Ричард был занят переездом во дворец правителей Акры. Он был в самом дурном расположении духа, и созерцание Конрада Монферратского, торжественно ведущего под руку леди из Хоукхеста, словно награду, завоеванную на турнире, не могло способствовать улучшению его настроения. Рыча, с лицом красным, как гибискус, он стоял посреди экзотически украшенного двора в самом сердце грациозного, воздушного строения, размахивая мечом, словно находился все еще на поле боя. Солдаты с застывшими лицами вяло двигались куда указывал им меч, расставляя по гулким и холодным комнатам обстановку из Мэйтгрифона и королевского шатра.
Беренгария сидела на раскладном стульчике около круглого бассейна с плещущим фонтаном, безмятежно вышивая носовой платок для своего мужа. Внимание ее было поглощено работой, а когда она подняла глаза, то радостно вскрикнула, увидев под сводами окружавшей дворик колоннады Иден и маркиза. Поцеловав ее, Иден представила своего спутника и коротко обрисовала подробности своего спасения. Порывисто поднявшись, Беренгария сжала руки маркиза:
– Премного вам обязана, маркиз. К моему стыду, посланные мной люди прибыли бы слишком поздно.
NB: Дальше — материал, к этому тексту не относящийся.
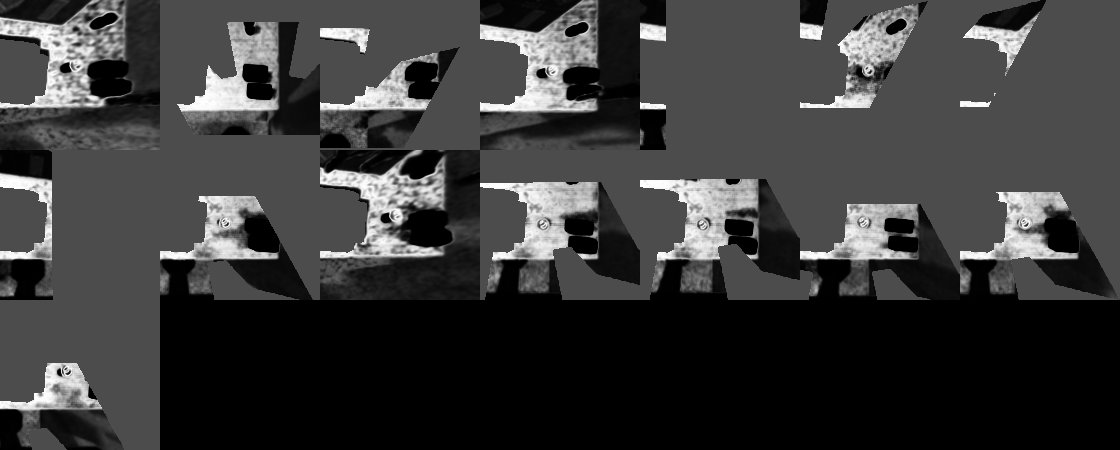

Поцеловав, в свою очередь, маленькие руки, пожатие которых было ему довольно приятно, Конрад заключил, что эта леди весьма свежа и привлекательна и явно слишком хороша для Львиного Сердца. Он улыбнулся королеве, заверив ее, что сделал не больше, чем любой истинный рыцарь на его месте, однако в улыбке его сияло искреннее восхищение.
С другой стороны двора донесся раздраженный рев – Ричард с мечом в руке тяжело направлялся к своему гостю.
– Можете спрятать свой меч, сир. Я не сарацин, – с иронией заметил Конрад.
Обращая внимание Ричарда на его плохие манеры, не стоило рассчитывать на их улучшение. Опершись на меч, он злобно и презрительно воззрился на маркиза:
– Что вывело вас за пределы Фондако? Я считал, что вы торгуетесь о каком-нибудь товаре. Говорят, вы и прилавок себе на рынке поставили.
Конрад пропустил оскорбление мимо ушей:
– Я не так занят, как вы, поскольку не спешу украшать свое жилье собственностью других людей. Тем не менее, похоже, это в обычаях ваших подданных.
– Черт побери, что вы хотите сказать?
Беренгарии очень хотелось, чтобы Ричард не кричал так, это не придавало ему достоинства. Конрад помрачнел:
– Я хочу сказать, сир, что ваши войска... бароны, рыцари; простые солдаты прибирают к рукам имущество франкского населения Акры, не довольствуясь завоеванными у сарацин трофеями. Они силой врываются в дома, конторы порта, дворцы... Что толку в победах над сарацинами, когда купцы и священники, судовладельцы и торговцы находят свои жилища и лавки переполненными наглыми английскими крестоносцами, которые бесчинствуют и грабят повсюду, где пожелают.
Ричард поскреб свою бороду и пожал плечами.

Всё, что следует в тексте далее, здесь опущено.